GEN-EDITOR-L Archives
Archiver > GEN-EDITOR > 1997-09 > 0873184134
From: Janet Reinhold <>
Subject: Editing a Newsletter: Sources
Date: Tue, 02 Sep 1997 00:08:54 -0700
I was so proud of my latest 36-page issue. But now I am "dis-couraged."
I just learned from a close correspondent that an article I published in it
was somehow wrong. The person was very upset that, the way it was
presented (as an article), was going to lead someone astray in their
genealogical research on that line.
This has happened to me before. Another case comes to mind in which I
published a family group sheet that I combined from two researchers, only
to have the one write me a long letter--she was really upset that I
accepted this other person's linkage to a wife that she did not feel was
substantiated. "How to learn the hard way."
Let me elucidate, I am not the family expert on these names. I have one
line myself, the Conkles of Washington Co PA, and there are at least 10
different lines (Kunkle, Kunkel, Gunkel, etc.) which have not been
connected yet. So I get many articles and queries from people whom I am
counting on to be researchers. We haven't had one reunion yet for all of
us--just the lines have reunions every now and then. We have one surname
researcher who compiles information on all of the lines, and he has
organized them a certain way, and I use much of his information. But he
doesn't always footnote his items thoroughly enough for many subscribers.

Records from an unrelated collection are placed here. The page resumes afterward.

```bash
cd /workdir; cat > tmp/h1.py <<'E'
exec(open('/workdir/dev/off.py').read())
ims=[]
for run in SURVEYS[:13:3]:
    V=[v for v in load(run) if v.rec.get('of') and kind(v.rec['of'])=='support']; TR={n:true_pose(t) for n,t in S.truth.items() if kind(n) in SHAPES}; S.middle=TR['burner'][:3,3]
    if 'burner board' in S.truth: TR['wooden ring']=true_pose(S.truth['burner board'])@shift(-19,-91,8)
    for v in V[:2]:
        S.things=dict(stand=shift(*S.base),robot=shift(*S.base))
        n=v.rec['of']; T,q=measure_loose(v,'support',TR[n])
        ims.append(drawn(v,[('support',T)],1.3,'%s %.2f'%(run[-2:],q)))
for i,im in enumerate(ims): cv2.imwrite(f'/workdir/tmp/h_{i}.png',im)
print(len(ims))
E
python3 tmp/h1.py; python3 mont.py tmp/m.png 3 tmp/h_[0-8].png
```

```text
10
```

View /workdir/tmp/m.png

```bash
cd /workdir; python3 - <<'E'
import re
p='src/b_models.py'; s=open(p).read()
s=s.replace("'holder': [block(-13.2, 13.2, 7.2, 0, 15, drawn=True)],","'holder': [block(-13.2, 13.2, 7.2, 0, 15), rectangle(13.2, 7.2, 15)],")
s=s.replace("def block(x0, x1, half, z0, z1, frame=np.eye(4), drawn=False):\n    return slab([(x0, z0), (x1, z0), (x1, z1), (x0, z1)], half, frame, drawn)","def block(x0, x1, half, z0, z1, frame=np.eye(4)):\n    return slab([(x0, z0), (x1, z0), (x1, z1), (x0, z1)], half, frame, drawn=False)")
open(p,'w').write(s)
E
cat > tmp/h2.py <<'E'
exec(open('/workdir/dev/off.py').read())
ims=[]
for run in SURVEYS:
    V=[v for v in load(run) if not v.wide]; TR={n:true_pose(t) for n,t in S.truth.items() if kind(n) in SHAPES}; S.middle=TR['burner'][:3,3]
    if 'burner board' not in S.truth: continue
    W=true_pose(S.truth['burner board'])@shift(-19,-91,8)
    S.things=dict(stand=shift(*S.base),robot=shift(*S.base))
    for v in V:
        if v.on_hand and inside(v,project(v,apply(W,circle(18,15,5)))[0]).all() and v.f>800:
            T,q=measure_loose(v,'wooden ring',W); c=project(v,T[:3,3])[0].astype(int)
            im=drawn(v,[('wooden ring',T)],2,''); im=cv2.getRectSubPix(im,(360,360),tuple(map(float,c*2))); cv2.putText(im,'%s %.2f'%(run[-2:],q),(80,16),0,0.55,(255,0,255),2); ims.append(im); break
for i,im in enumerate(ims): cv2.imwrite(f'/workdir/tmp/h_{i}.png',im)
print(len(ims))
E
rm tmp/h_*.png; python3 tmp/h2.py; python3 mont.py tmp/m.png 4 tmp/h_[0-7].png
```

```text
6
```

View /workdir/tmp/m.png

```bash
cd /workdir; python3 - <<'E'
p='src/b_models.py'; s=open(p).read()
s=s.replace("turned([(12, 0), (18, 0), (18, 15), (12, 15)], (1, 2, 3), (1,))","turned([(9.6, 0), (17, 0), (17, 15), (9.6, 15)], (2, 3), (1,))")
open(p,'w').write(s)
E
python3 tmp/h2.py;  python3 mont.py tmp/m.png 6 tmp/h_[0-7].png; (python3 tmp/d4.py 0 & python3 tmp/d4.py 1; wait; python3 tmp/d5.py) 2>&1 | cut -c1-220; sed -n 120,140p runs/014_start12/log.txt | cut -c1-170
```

He has a big heart and is very generous with sharing and spending $ on
research, well I am so grateful to him.
I know I need to become more of an expert, and I am hoping to over time,
but in the meantime I get so much material that it is not always possible
to be on top of it. Everything which goes into my newsletter has at least
one source---the submitter. To analyze each article would take so much time
that I couldn't get the issues out in a timely manner.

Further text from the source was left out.